12 mart 1971 yılında ordu, Süleyman Demirel'e bir muhtıra vermişti ve bunun içinde kardeş kavgasının önlenemediği,anarşinin engellenemediği,Atatürk ilkelerine sahip çıkılmadığı ve reformların yapılamadığı bunun sorumlusununda hükümet olduğu bildirilmişti.Bu nedenle Nihat Erim baskanliginda sivil bir hükümet kurulmasına karar verildi ve kuruldu.1961 Anayasındaki hak ve özgürlükleri genişleten maddeler değiştirildi.Tehlikeli görülen İslam egilimli Milli Nizam Partisi ve sosyalist egilimli Türkiye Isçi Partisi kapatildi.

Yapılan tüm çabalara rağmen istenen sonuç alınamadı.Siyaset dışında tutulmaya çalışılan toplum tutulamadı ve sokağa taşmaya başaldılar.Aynı zamanda parti enflasyonu oluşmaya başladı.Tüm bunlar yine istikrarın kazanılmasına yetmedi ve ordunun müdahale etmesine neden oldu.Ordu yaptığı müdahelenin gerekçesi olarak yaşanan olayların 27 mayısa benzememesini gösterdi.

İstanbul Beyazıt meydanında 16 Şubat 1969 yılında ABD’nin 6.filosunu protesto etmek için 76 gençlik örgütünün toplanmasıyla gelişen olaylardır.Bu gösteri için valilikten izin alınmıştır.gösteri yapılmadan önce Komünizmle Mücadele Derneği halkı uyararak bunlara tepki gösterilmesini istedi.Halk gösterilerde taşlı sopalı bir durumda bekledi bu olay çıkmasına sebep oldu ve Ali Turgut Aytaç ve Duran Erdoğan adlı gençler bıçaklanarak öldü.

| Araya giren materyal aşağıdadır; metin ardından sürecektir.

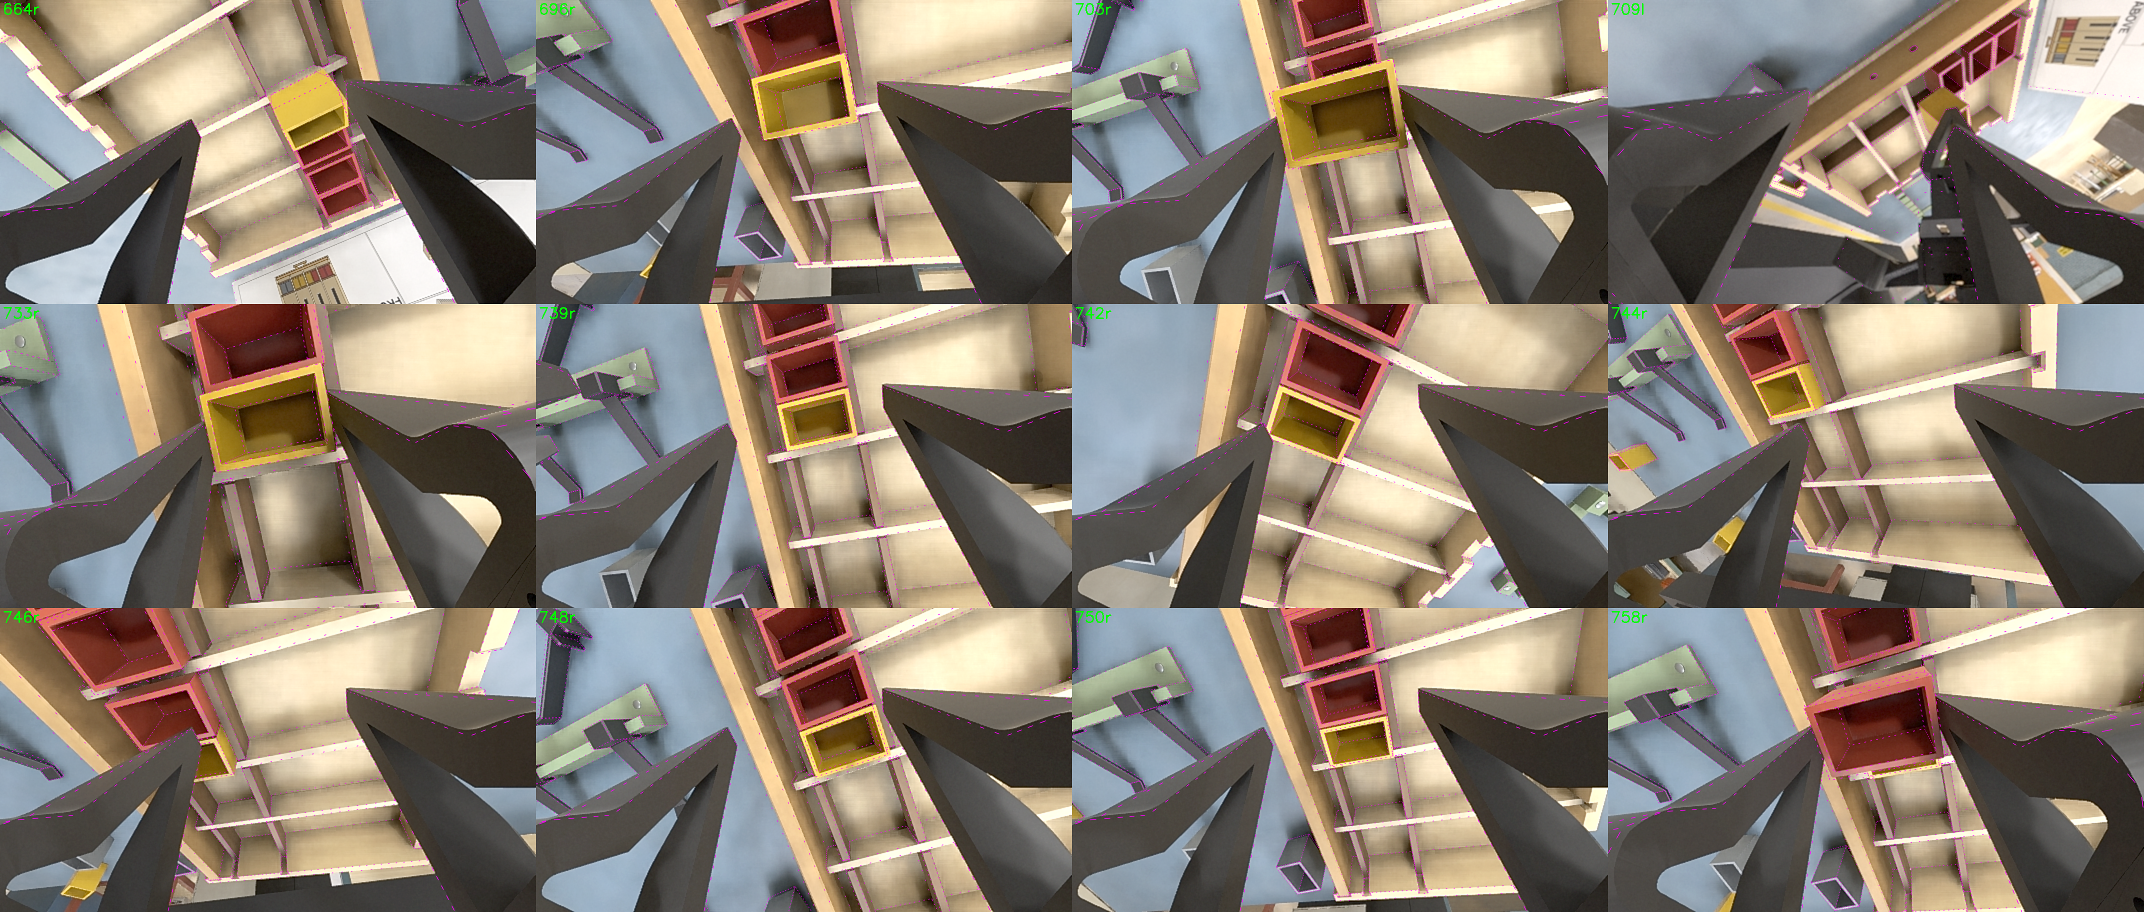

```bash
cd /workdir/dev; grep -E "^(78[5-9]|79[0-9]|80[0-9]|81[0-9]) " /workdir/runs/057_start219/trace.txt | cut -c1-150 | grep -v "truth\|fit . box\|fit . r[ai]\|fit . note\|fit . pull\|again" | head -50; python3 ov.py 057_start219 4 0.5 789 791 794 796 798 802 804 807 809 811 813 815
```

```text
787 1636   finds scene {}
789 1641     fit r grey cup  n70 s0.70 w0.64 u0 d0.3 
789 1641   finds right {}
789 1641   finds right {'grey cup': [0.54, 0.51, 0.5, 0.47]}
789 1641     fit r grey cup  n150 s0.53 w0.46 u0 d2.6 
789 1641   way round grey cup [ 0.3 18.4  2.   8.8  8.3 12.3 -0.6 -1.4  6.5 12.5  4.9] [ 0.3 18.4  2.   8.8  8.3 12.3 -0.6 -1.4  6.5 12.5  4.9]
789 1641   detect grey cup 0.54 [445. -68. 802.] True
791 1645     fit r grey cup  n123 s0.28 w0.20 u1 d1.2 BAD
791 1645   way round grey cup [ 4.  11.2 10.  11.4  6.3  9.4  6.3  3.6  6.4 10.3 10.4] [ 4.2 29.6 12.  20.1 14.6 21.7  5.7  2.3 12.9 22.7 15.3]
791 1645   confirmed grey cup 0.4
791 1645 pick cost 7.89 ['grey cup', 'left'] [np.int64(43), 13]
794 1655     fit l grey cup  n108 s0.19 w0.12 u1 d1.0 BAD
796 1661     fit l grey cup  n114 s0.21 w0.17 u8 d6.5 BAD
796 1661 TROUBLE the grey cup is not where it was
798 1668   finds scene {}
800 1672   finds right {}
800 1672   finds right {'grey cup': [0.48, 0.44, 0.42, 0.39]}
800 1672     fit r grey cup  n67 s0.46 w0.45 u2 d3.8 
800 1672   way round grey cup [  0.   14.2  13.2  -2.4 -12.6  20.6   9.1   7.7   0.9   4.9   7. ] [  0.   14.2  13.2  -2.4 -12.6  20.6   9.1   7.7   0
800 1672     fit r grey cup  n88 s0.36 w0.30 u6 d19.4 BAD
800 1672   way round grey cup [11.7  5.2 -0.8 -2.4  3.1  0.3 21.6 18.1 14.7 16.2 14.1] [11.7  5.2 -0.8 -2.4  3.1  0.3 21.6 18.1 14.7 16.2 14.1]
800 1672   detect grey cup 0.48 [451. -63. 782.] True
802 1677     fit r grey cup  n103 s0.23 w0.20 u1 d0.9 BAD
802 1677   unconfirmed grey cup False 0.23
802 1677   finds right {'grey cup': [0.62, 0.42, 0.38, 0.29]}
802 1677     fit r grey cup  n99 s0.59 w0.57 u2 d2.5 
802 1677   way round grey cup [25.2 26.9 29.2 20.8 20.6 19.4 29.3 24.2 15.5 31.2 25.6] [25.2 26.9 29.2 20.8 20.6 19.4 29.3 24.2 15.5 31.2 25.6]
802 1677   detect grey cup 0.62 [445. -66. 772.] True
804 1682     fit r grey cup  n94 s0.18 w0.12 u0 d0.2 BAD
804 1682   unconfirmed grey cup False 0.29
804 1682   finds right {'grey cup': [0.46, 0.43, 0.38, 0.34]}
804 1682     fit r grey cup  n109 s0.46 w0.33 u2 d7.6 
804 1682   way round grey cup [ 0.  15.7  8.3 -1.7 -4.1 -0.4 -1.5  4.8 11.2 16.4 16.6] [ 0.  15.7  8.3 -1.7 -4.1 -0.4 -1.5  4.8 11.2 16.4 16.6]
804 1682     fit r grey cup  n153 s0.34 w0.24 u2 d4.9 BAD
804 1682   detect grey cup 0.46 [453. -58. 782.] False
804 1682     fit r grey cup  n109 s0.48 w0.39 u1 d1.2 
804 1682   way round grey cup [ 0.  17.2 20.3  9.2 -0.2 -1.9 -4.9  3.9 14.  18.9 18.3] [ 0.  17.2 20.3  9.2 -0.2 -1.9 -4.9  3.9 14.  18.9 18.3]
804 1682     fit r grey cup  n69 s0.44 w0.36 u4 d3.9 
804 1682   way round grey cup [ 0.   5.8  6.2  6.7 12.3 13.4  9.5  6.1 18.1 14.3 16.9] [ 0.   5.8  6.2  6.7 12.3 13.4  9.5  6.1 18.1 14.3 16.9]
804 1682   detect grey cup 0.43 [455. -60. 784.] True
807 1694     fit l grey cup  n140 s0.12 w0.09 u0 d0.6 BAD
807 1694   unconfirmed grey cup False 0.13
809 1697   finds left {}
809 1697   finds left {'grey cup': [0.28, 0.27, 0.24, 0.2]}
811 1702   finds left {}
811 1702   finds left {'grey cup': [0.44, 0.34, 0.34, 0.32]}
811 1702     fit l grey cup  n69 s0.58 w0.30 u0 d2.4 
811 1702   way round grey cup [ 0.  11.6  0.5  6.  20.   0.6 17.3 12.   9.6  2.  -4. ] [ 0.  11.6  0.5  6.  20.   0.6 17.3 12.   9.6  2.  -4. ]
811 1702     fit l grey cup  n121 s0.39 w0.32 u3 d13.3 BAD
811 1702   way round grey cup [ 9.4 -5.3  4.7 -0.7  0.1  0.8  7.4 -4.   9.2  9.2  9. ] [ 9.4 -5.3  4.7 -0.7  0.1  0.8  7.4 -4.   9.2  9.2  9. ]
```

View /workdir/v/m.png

12 Mart 1971 günü saat 13.00 da TRT radyosundan duyuruldu ve muhtıranın içeriği şöyleydi:
"Parlamento ve hükümet, süregelen tutum, görüş ve icraatıyla yurdumuzu anarşi, kardeş kavgası, sosyal ve ekonomik huzursuzluklar içine sokmuş, Atatürk'ün bize hedef verdiği çağdaş uygarlık seviyesine ulaşmak ümidini kamuoyunda yitirmiş ve anayasasının öngördüğü reformları tahakkuk ettirememiş olup, Türkiye Cumhuriyeti'nin geleceği ağır bir tehlike içine düşürülmüştür."'


Muhtıranın İçeriği;
• Meclis ve hükümet, süregelen tutum, görüş ve icraatlarıyla yurdumuzu anarşi, kardeş kavgası, sosyal ve ekonomik huzursuzluklar içine sokmuş, Atatürk'ün bize hedef verdiği uygarlık seviyesine ulaşmak ümidini kamuoyunda yitirmiş ve anayasanın öngördüğü reformları tahakkuk ettirememiş olup, Türkiye Cumhuriyeti'nin geleceği ağır bir tehlike içine düşürülmüştür.

• Türk milletinin ve sinesinden çıkan Silahlı Kuvvetleri'nin bu vahim ortam hakkında duyduğu üzüntü ve ümitsizliğini giderecek çarelerin, partilerüstü bir anlayışla meclislerimizce değerlendirilerek mevcut anarşik durumu giderecek anayasanın öngördüğü reformları Atatürkçü bir görüşle ele alacak ve inkılap kanunlarını uygulayacak kuvvetli ve inandırıcı bir hükümetin demokratik kurallar içinde teşkili zaruri görülmektedir.

• Bu husus süratle tahakkuk ettirilemediği takdirde, Türk Silahlı Kuvvetleri kanunların kendisine vermiş olduğu Türkiye Cumhuriyeti'ni korumak ve kollamak görevini yerine getirerek, idareyi doğrudan doğruya üzerine almaya kararlıdır.